Une belle équipe, les footeuses à l’attaque

Pas la peine de chercher bien loin pour savoir où Mohamed Hamidi a trouvé l’inspiration de son dernier film Une belle équipe (en salle mercredi 15 janvier 2020) : «J’ai six sœurs et je suis un passionné de football que j’ai pratiqué quand j’étais jeune,» explique le réalisateur de La vache et Jusqu’ici tout va bien. Cette nouvelle comédie, avec Kad Merad en vedette, suit une équipe de jeunes femmes dont la mission est de remplacer sur le terrain leurs maris ou compagnons interdits de championnat après avoir provoqué une bagarre générale. Le maintien et l’avenir du club, le Spac de Clourrières, est au bout de leurs pieds.

L’idée de ce remplacement est saugrenue. Réellement, elle est même inenvisageable selon les règlements de la Fédération de football. Une belle équipe est une fiction mais où l’humour de certaines scènes suscitées par cette situation rocambolesque fait aussi passer quelques messages sociétaux. C’est le cas de l’inclusion (un personnage est une condamnée en liberté conditionnelle) et également de la place de la femme dans notre société. Le film appuie, au travers de clichés, là où ça peut encore déranger. Pour cela, le football apparaît comme un excellent support de communication. Ainsi, quand les premières volontaires proposent cette solution de substitution aux hommes, personne n’y croit. Certains rigolent. D’autres leur mettront même des bâtons dans les roues. C’est à force de persuasion, d’obstination, d’entraînement et grâce à l’esprit d’équipe que les filles s’imposeront. La vie, quoi.

Un film de foot et féministe

L’actrice Laure Calamy, qui joue le rôle de la femme du président du club, estime que ce film est féministe. «Oui, il aborde même clairement ce sujet à travers par exemple, les scènes sur le partage des tâches, affirme-t-elle. On a tendance à dire que la société évolue parce qu’on voit quelques hommes changer une couche ou faire un peu la vaisselle, alors qu’en fait une étude montre que nous avons gagné seulement quelques minutes de ménage en moins avec toujours la même charge mentale

Ne cherchez pas Clourrières, où se situe l’action du film, sur Google Map : le village est une invention des producteurs. C’est vers Douai, dans le Nord, que Mohamed Hamidi a installé ses caméras, essentiellement à Vitry-en-Artois et à Auby. Une partie des figurants-supporters a même été recrutée auprès de ceux du RC Lens. Une belle équipe a nécessité un travail particulier du réalisateur pour les scènes de jeu. Retranscrire sur grand écran des actions de foot n’est pas facile. «A la télévision, le réalisateur d’une rencontre de football filme l’action, raconte le réalisateur. Au cinéma, on doit filmer l’action et les émotions aussi, donc les visages des comédiens. Du coup cela réclame un double travail. Chaque match a demandé un travail de chorégraphie pour que cela soit vivant dans le film.»

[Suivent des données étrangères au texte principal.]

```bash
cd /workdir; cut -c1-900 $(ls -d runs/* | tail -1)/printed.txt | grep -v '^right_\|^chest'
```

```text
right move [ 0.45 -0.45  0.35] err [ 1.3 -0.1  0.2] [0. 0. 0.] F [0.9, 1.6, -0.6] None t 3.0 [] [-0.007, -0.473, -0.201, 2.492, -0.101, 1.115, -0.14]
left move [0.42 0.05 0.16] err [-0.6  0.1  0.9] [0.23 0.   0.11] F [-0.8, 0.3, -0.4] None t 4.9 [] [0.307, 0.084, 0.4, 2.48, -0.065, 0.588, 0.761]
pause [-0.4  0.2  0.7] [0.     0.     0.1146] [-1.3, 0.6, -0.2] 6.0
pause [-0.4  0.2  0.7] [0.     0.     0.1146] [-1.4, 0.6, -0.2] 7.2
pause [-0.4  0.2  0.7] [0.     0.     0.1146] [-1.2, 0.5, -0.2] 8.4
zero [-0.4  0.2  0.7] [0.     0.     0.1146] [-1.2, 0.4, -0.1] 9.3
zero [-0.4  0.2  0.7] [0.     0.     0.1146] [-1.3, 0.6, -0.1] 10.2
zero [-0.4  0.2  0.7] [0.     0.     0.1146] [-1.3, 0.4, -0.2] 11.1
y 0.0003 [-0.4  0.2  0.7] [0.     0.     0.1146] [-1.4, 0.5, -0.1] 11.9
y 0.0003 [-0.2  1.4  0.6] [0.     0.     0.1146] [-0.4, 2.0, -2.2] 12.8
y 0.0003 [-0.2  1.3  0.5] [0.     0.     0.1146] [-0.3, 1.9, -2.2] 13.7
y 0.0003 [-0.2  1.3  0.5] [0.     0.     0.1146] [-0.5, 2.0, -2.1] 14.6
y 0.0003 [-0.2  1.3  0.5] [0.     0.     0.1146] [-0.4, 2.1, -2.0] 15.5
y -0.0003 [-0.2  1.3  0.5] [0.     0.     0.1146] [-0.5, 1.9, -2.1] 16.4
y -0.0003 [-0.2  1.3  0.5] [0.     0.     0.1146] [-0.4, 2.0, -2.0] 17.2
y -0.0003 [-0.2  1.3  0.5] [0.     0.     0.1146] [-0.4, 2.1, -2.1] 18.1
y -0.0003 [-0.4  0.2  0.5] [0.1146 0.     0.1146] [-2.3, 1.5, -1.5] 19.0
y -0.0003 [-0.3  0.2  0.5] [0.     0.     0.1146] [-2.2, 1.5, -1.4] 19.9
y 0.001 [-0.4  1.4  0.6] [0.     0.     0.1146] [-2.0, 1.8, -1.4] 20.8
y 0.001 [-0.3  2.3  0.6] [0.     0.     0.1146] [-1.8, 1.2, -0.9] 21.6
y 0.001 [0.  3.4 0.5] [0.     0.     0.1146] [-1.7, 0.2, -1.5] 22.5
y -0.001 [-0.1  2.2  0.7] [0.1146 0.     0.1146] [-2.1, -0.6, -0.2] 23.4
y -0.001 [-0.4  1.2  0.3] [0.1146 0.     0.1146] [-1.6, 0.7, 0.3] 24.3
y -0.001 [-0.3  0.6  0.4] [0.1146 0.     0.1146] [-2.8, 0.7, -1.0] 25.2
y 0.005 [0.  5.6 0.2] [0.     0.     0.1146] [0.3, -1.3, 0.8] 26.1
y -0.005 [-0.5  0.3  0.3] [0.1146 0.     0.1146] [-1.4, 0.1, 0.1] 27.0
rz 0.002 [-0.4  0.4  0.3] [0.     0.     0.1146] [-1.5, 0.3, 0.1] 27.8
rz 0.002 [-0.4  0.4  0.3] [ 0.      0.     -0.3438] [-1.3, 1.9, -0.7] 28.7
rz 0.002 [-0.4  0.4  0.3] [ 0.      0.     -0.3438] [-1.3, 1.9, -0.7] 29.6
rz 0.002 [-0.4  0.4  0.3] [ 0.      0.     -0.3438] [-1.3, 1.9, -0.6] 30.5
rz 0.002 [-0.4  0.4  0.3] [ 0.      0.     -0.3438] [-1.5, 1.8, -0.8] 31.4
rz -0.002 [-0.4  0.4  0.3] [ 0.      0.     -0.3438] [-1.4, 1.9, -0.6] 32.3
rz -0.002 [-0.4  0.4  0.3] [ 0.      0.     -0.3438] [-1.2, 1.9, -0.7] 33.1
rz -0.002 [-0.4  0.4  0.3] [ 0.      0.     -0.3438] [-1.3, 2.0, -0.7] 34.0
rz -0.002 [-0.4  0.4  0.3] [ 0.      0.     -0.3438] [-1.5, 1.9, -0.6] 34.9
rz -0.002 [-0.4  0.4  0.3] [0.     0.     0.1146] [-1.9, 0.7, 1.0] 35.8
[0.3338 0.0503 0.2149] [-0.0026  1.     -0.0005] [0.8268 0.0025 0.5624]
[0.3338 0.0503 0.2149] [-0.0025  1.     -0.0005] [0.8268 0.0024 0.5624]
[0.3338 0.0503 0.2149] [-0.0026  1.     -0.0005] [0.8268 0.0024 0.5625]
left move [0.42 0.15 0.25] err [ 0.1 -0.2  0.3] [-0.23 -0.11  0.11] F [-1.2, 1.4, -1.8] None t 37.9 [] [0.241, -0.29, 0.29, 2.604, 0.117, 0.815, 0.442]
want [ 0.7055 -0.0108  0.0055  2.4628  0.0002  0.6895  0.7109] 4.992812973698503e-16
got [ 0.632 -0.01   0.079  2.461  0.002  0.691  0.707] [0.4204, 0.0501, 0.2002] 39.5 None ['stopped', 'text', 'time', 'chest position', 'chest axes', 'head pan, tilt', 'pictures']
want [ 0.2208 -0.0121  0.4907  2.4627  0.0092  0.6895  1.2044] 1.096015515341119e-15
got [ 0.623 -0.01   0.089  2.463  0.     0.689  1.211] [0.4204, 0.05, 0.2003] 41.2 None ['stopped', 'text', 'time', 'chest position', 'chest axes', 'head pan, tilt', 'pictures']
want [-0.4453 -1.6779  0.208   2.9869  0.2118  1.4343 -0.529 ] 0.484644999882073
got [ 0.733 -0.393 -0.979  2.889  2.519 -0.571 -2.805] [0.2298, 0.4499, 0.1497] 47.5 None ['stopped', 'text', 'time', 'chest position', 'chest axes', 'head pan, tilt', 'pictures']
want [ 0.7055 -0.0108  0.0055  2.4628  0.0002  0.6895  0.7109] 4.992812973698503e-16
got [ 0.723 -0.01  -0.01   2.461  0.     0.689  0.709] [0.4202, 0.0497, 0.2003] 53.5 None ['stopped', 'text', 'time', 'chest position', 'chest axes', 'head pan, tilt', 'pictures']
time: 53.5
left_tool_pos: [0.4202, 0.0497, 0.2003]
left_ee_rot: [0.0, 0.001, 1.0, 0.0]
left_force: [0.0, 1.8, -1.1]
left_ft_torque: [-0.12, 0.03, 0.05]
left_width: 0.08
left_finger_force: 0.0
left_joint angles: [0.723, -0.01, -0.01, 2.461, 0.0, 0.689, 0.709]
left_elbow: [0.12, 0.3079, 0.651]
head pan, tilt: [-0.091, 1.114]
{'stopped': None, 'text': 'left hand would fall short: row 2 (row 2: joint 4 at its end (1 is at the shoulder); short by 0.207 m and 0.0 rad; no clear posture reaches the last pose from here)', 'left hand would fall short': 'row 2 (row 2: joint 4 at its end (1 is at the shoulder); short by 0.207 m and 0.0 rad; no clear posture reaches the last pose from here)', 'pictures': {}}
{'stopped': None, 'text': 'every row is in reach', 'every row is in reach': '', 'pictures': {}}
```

© SportBusiness.Club janvier 2020



3 questions à Mohamed Hamidi, le réalisateur

Pourquoi le football est un bon thème pour le cinéma ?

Mohamed Hamidi : «Le foot ça a été un bon moyen pour les gens dans les quartiers ou les petits villages de s’exprimer, de se retrouver ensemble le dimanche, d’avoir une vie sociale en fait. C’est quand même le sport le plus facile à pratiquer : avec deux buts et un ballon on peut occuper ving-deux gamins. Moi, quand j’étais môme, c’est ce qui m’a le plus rendu service je pense, jusqu’à une certaine époque au moins. Après c’était le lycée et le bibliothèques. Le football a une force sociale et politique très importante

Le football au cinéma permet-il de faire passer des messages plus facilement ?

M.H.: «Oui, parce que dans le football il y a tout, des micro-sociétés, des rapports hiérarchiques et avec les institutions, des questions de rapports entre hommes et femmes ou entre différentes classes sociales. Autour du foot on peut dire pas mal de choses parce que c’est un sujet qui parle à tout le monde. Quand il y a un match de Coupe du monde, la terre s’arrête de tourner. Avec les Jeux olympiques, c’est le sujet le plus fédérateur. Aujourd’hui tout le monde connaît Mbappé, Messi ou Zidane. Le foot est un moyen de transgresser les cultures. Personnellement, je vais partout dans le monde et quand on apprend que je suis franco-algérien, on me parle de Zinédine Zidane. Le foot est un moyen de communication.»

Les films autour du football sont très souvent des comédies. Pourquoi ?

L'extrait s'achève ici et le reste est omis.